J Neurol Surg B Skull Base 2012; 73 - A017
DOI: 10.1055/s-0032-1313941

Pathological Spectrum and a Few Surprises in Craniofacial Resections: Analysis of 8 Years

K. R. Hiran 1(presenter), S. Duraisamy 1
  • 1Cochin, India

Objective: To analyze all cases received in the Department of Pathology from craniofacial resections and to find out incidence of different pathological entities among our population. Cases with differing histology between initial biopsy and final excision specimen were taken out separately and analyzed for the pitfalls in reporting.

Design: Retrospective.

Patients/Materials and Methods: The histology reports and slides of all patients who underwent craniofacial resections in the Department of Head and Neck Surgery from October 2003 to 2011 were reviewed with special emphasis on cases where the histopathology of the initial biopsy differed from the final excision specimen.
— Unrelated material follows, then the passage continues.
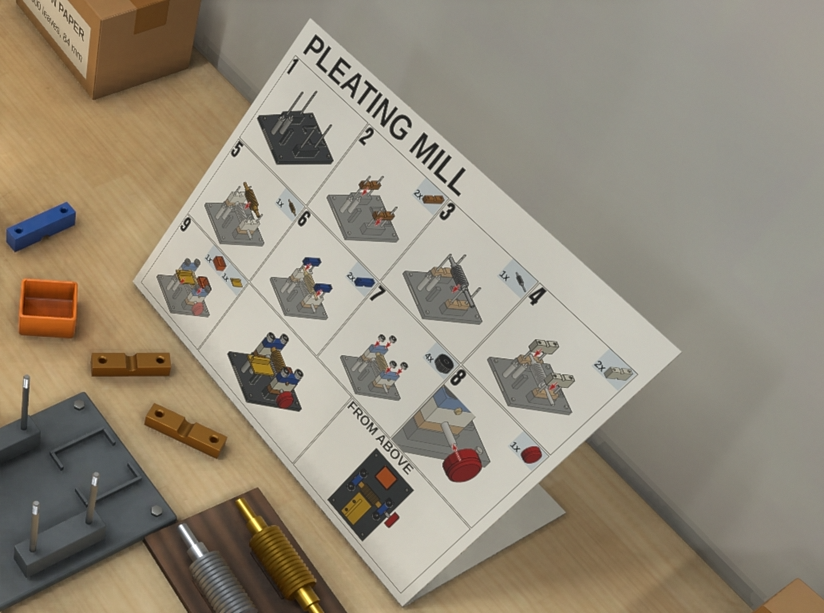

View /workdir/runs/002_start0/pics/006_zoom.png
Results: A total of 64 cases underwent craniofacial resection in the Department of Head and Neck Surgery over a period of 8 years. Of these, 44 cases had an initial biopsy. The histology reports were discordant in 12 biopsy specimens. Esthesioneuroblastomas were the most common (25%) tumors among our samples, closely followed by squamous cell carcinomas (23.4%) and adenoid cystic carcinomas (15.6%). The reasons for differing histology between the initial sample and final excision biopsy are multifactorial, and primarily related to sampling issues. In some cases, morphological mimickers were the reason for mistaken diagnosis. In addition, a few, rare entities that we encountered were not accurate in the initial histology.

Conclusions: Tumor heterogeneity and morphologic mimics were the most common reasons for a differing histology. In the majority of the cases, the treatment protocol followed did not differ, but the prognostic implications did. This probably could be corrected by an initial extensive sampling.